Уровень доверия — максимум. Без авансов и без гарантий.
— Думаешь, поцелуй поможет? — Взгляд Шаталова поднимается к опухшим губам. Скользит по остальной «красоте». И останавливается на глазах.
— Я, конечно, не лягушка из сказки. Но вдруг?
— Ты не из сказки. — Марк накрывает мои губы своими и заставляет раскрыться. — Ты из дурдома, — хрипло шепчет прямо в рот. — Из моего собственного.
Он толкается языком внутрь. И одновременно пальцами сдвигает в сторону промокшее белье.
Глава 20. Взрослые игры
Никто не сходит с ума сильнее, чем одиночки.
Следующие две недели проходят у меня под лозунгом: «Отосплюсь в другой жизни».
Бросаю свои подработки. Исчезаю с радаров для друзей. В редких разговорах с мамой перехожу на «Всё отлично» и «Прости, очень занята».
Никогда раньше не позволяла себе такой вольности. Наши отношения и без того слишком зыбкие. Последние полтора года они держатся исключительно на разговорах о Питере и моих редких болезнях из-за акклиматизации. А сейчас ни минуты не хочется тратить на пустое.
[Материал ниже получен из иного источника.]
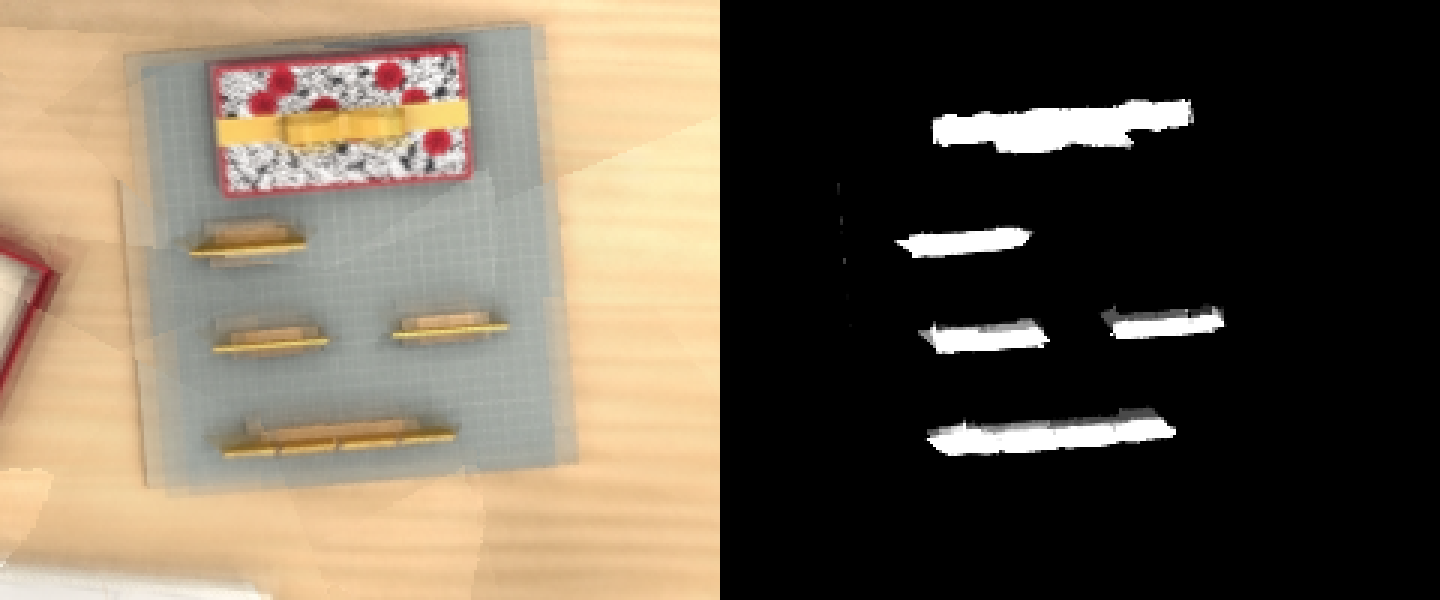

В учебе тоже становлюсь экономной. В университете жадно впитываю все знания, которые могут дать преподаватели. Ни на что не отвлекаюсь. Забываю о социальных сетях и не замечаю сообщений.
Каждую секунду я проживаю на полную катушку. На переменах делаю домашку и зубрю конспекты. Отмахиваюсь от предложений посидеть в кафе после пар. Игнорирую заинтересованные взгляды Кристины и других однокурсниц.
Дома тоже впитываю. И вечерами, и ночами, и выходные напролет. Изучаю как сакральную науку. Но не медицину, а саму себя и своего мужчину.
Пользуясь тем, что в доме больше никого нет, мы с Марком не вылезаем из кровати. Близость чаще всего начинается еще в машине. Я сама снимаю белье, как только оказываюсь на пассажирском сиденье бэхи. Сама бесстыдно ласкаю себя под чутким руководством Шаталова.
Этот осторожный гад никогда не прикасается. Вместо помощи он описывает, как именно хочет, чтобы я себя трогала. Командует, насколько глубоко и как медленно. Подбадривает, видя, что смущаюсь чего-то нового или сдерживаюсь. И останавливает, заметив, что захожу слишком далеко.
После оргазма рядом с ним я рассыпаюсь на кусочки. Становлюсь такой податливой и слабой, что Марку приходится нести меня в дом на руках.